Há também as cenas lamentáveis de outros jogos do Grêmio fora de casa, como contra o Santos, quando o adversário estava morto em campo e os próprios narradores de diferentes emissoras diziam que o Grêmio não queria vencer a partida! Vejamos as imagens do embate contra o combalido Corinthians no Pacaembu. O Grêmio ganhando de um a zero, a torcida corintiana vaiando o time, a bola queimando dos pés dos jogadores do timão.... Como em tantas outras no campeonato, o Grêmio poderia ter arrancado em rápidos contra-ataques de dois contra um, de três contra um. Mas não podia. Lá à beira do gramado estava o coadjuvante transformado em astro principal: gesticulando e gritando com o time! "Estamos ganhando, estamos ganhando; é preciso valorizar a posse de bola; é preciso jogar com inteligência!" E mais uma vez o Grêmio não definiu a vitória. O Corinthians empatou, a torcida passou a apoiar o time e a derrota improvável, para um time medonho, acabou se tornando realidade.

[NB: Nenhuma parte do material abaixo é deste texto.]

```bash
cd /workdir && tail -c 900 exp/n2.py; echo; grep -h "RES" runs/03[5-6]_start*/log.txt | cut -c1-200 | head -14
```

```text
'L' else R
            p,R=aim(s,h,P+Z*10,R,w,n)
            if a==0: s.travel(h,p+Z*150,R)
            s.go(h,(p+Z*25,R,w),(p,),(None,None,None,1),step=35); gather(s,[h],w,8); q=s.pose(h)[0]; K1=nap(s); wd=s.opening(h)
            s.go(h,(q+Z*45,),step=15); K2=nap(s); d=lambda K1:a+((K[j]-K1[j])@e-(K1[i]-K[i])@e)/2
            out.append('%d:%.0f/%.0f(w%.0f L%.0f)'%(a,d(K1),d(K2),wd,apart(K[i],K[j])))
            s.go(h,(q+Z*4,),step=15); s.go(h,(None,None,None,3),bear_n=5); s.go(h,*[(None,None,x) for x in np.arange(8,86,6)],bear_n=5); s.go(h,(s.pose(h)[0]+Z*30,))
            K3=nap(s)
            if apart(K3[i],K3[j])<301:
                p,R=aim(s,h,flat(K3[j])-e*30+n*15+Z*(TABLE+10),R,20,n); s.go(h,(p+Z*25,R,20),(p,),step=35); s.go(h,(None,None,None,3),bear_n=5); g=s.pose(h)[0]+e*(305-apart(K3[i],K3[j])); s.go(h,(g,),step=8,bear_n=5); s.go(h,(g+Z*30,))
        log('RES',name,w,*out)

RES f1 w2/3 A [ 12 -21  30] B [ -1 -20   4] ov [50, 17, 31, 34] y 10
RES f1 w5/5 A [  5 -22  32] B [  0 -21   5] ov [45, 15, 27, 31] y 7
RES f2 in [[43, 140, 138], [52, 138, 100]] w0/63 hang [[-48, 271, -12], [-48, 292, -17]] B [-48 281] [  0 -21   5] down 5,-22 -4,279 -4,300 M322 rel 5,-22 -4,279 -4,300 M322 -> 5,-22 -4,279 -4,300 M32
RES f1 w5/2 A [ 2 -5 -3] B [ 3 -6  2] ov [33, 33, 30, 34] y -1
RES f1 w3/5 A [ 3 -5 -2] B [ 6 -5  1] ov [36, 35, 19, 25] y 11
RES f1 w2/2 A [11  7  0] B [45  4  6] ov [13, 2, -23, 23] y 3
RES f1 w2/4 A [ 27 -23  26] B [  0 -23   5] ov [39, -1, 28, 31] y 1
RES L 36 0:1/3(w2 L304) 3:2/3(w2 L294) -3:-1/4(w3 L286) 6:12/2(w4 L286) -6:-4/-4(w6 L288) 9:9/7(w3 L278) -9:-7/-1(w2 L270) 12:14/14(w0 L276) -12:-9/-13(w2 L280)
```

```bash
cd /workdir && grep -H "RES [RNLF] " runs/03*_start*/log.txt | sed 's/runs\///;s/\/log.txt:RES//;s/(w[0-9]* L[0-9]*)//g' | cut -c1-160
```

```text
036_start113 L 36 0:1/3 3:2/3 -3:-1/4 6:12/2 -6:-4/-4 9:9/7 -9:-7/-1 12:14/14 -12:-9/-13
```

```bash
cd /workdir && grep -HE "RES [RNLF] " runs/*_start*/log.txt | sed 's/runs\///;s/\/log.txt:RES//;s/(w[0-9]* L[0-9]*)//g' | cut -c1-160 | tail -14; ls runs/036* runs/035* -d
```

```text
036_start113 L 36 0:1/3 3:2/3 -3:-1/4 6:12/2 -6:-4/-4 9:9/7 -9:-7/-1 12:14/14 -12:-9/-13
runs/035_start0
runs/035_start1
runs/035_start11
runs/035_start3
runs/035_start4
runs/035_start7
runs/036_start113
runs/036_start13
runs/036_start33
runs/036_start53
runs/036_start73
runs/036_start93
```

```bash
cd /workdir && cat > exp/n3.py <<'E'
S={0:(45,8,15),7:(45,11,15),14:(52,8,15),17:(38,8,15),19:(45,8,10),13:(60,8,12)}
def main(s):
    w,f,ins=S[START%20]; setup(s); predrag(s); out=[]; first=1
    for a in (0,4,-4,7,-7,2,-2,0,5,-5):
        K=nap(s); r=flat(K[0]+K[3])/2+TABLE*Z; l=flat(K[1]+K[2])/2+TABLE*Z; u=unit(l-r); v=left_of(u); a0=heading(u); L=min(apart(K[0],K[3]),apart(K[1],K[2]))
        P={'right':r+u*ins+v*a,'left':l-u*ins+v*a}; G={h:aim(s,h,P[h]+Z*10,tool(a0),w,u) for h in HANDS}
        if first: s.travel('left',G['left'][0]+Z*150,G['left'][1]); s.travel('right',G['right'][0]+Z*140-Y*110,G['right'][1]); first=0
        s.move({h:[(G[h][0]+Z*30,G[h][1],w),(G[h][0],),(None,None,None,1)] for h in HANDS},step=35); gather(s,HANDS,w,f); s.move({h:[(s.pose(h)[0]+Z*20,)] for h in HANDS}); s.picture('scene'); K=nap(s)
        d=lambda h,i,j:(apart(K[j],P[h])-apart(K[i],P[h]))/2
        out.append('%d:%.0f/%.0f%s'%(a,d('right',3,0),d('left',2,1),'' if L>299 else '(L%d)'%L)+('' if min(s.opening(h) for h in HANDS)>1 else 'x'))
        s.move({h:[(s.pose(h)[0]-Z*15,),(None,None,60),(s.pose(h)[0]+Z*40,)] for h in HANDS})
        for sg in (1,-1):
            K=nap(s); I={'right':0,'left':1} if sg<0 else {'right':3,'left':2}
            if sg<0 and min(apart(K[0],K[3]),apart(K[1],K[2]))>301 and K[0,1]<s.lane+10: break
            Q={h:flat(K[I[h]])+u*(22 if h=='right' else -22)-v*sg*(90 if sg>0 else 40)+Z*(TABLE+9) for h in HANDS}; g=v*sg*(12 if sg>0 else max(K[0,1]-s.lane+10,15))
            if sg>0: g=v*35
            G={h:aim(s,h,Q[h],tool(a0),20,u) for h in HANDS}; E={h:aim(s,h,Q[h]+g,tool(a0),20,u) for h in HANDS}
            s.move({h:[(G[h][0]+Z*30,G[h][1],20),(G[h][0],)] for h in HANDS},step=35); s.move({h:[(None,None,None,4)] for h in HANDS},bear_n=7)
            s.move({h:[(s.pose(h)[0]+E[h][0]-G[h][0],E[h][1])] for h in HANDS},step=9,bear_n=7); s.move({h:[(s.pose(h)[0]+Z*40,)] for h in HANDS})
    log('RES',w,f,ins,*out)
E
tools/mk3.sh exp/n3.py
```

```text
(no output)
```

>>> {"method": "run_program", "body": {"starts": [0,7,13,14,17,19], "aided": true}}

Neste Brasileirão, na imensa maioria dos jogos em que o Grêmio saiu na frente não houve um único contra-ataque que ampliasse a vantagem. Contra o Palmeiras, o Atlético-MG e, agora, o Corinthians, vitórias parciais e – é preciso jogar com inteligência! –, no fim, empate. Contra o Figueirense, vitória parcial e, no fim, derrota. O Grêmio sempre tocando a bola de forma inócua, sempre abdicando do ritmo de jogo e da fluidez necessária ao bom futebol.

Claro, dirão alguns, há jogos em que o Grêmio goleou ou, ao menos, abriu dois gols de vantagem. Mas foram partidas em que o time havia perdido fora de seus domínios e o técnico não podia segurar o resultado. Nestes jogos eliminatórios, Mano não podia controlar o time, não podia pedir que valorizassem a posse de bola e que abdicassem do ataque. Catástrofe nos três a zero para o Caxias? Quatro a zero em Porto Alegre! Dois a zero para o Defensor no Uruguai? Dois a zero em casa e vitória nos pênaltis! Derrota para o São Paulo por placar mínimo no Morumbi? Dois a zero no Olímpico!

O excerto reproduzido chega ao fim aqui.